The crucial question is: what is your wealth made of? Most wealthy families have no dearth of assets for the survivors. But it takes a long time to unlock the wealth out of the assets.

For example, if real estate property, like a mansion or an apartment at a prime location, constitutes most of the wealth, it might take months (if not years) to sell it and collect the cash. If you live in an expensive apartment or house, it may not be possible for your family to sell it and relocate. Ever.

What if a huge portion is locked up in the share market and the market is totally bearish (which means the price of the shares have fallen) when your family needs the money? If they sell, they incur a huge loss. They are stuck.

What if you have included your jewellery under your assets? Would your family be eager to sell?

Don't confuse wealth with high income. The two are different. You could be a high earner but you could be spending just as much and, as a result, your savings could be quite low. This might also mean your family demands a lot of money which makes it all the more necessary that you have life insurance.

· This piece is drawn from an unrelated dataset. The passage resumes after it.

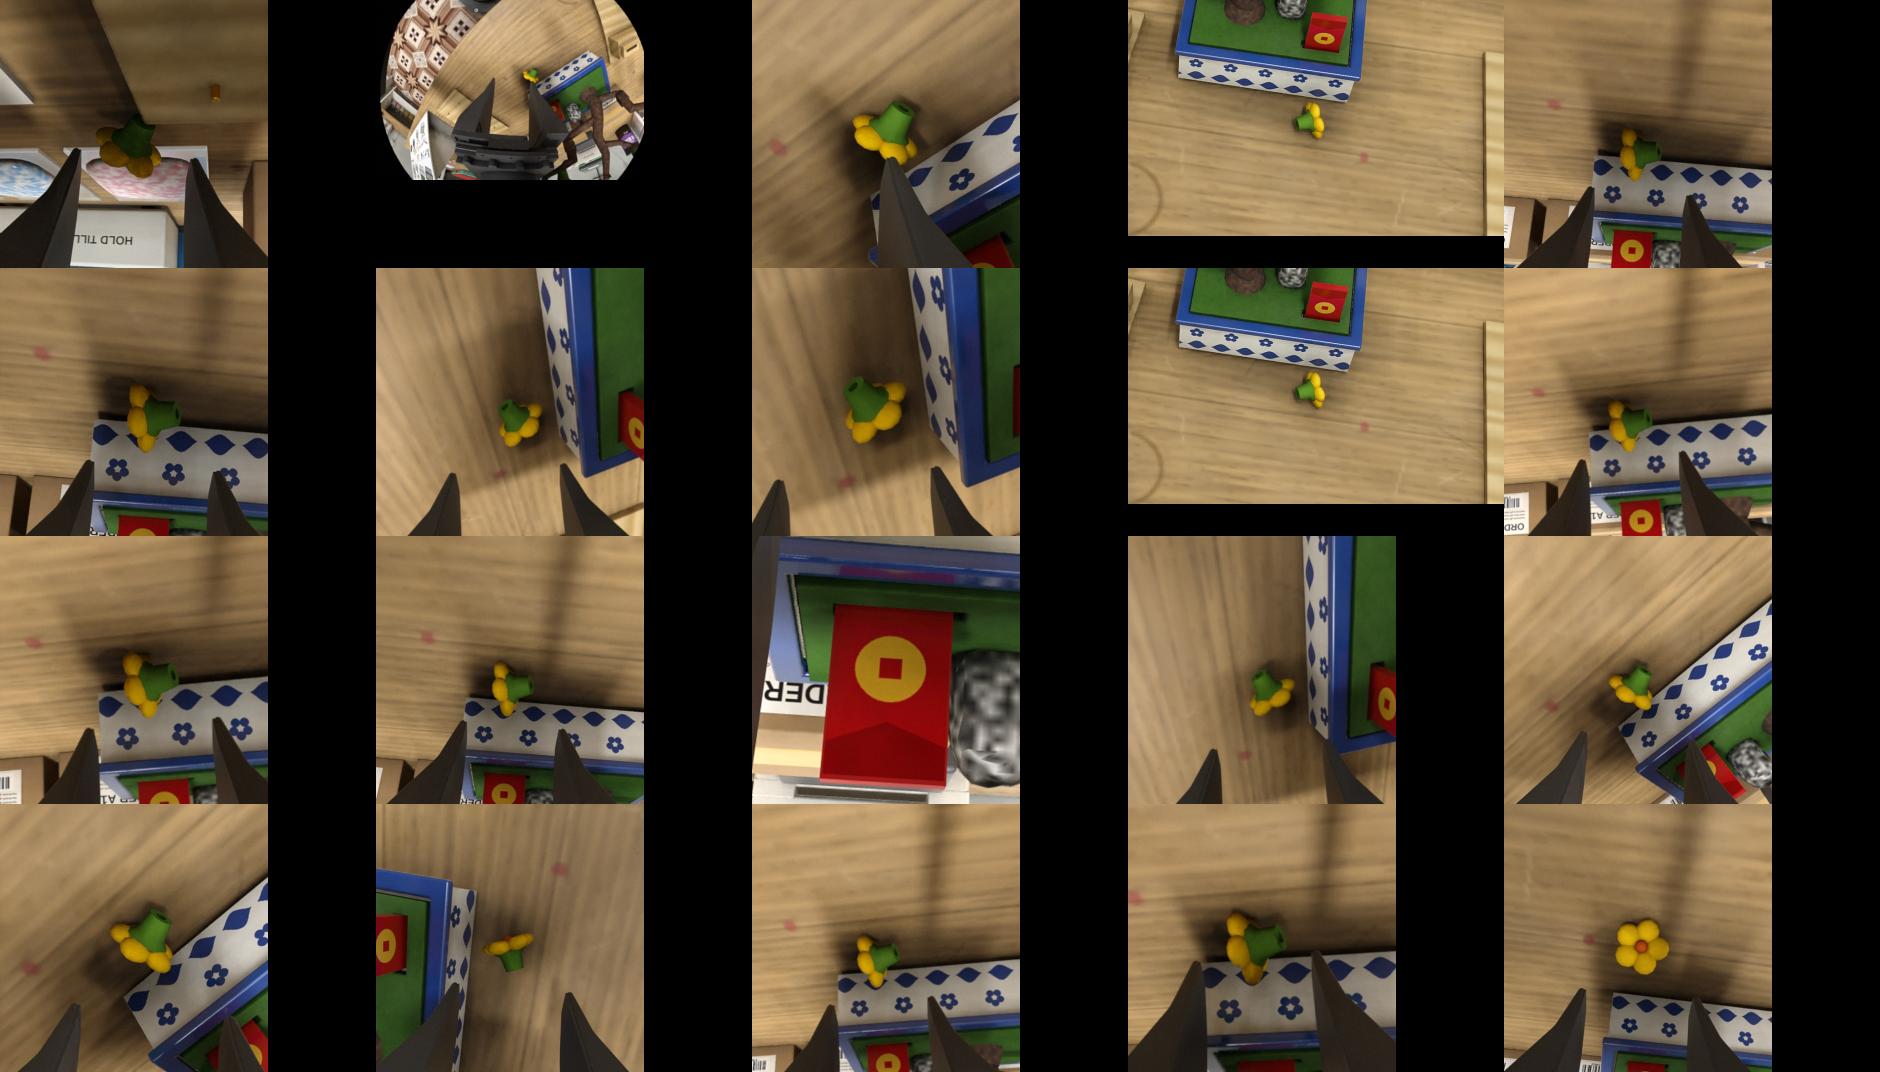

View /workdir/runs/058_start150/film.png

Lesson to be learnt: If your wealth is in the form of assets, your family may not be able translate it into cash when they need it.

Remember, the only people who can ignore life insurance are the super rich.

And if you need a monthly income, howsoever high, you cannot be classified as super rich.

Remember the saying, 'If you can count what you own, you are not wealthy'.

Only if you are in the same league as Bill Gates [Images], Azim Premji [Images] or Tiger Woods [Images], can you afford to ignore life insurance. 

How do you get insured smartly?

1. You need life insurance in adequate measure. Make sure your policies are well-structured.

In order to select an appropriate policy, consult a financial planner or a good insurance advisor who will offer objective advice instead of a policy with a steep premium.

Term Insurance is the most basic form of life insurance. You are insured for a fixed number of years. If you pass away during this period, your beneficiary gets the money. If you don't, nobody gets anything.

2. Decide on the type of life insurance policy you want.

The Endowment Policy will give the money to the person you name as the beneficiary if you pass away. If you don't, you get the money at the end of the tenure.

The Whole Life Policy will give the money to the person you name as your beneficiary when you die.

To understand the various types of policies, please read How much is your life worth?

Do remember to ensure your life insurance policies are a wealth distributing tool.

3. Opt for different maturity periods.

Instead of taking a single policy for a large sum over a single term, consider taking a number of policies of varying maturities, say 10 years for one policy, and 20 years for another.

If they are investment policies, and if you live through them, you will collect huge sums at different points in time.

4. Name more than one beneficiary.

Nominate different members of your family as nominees.

For example, it may be a good idea to name your spouse as beneficiary for a policy of a relatively shorter maturity, say 10 years.

For a long term policy -- over the next 20 or 25 years -- you may want to nominate your children.

There is another reason why nominating different persons is important: it may be difficult to believe that they will ever fight among themselves for the spoils, but look around.

Family disputes about the distribution of the deceased's estate among the legal heirs are common.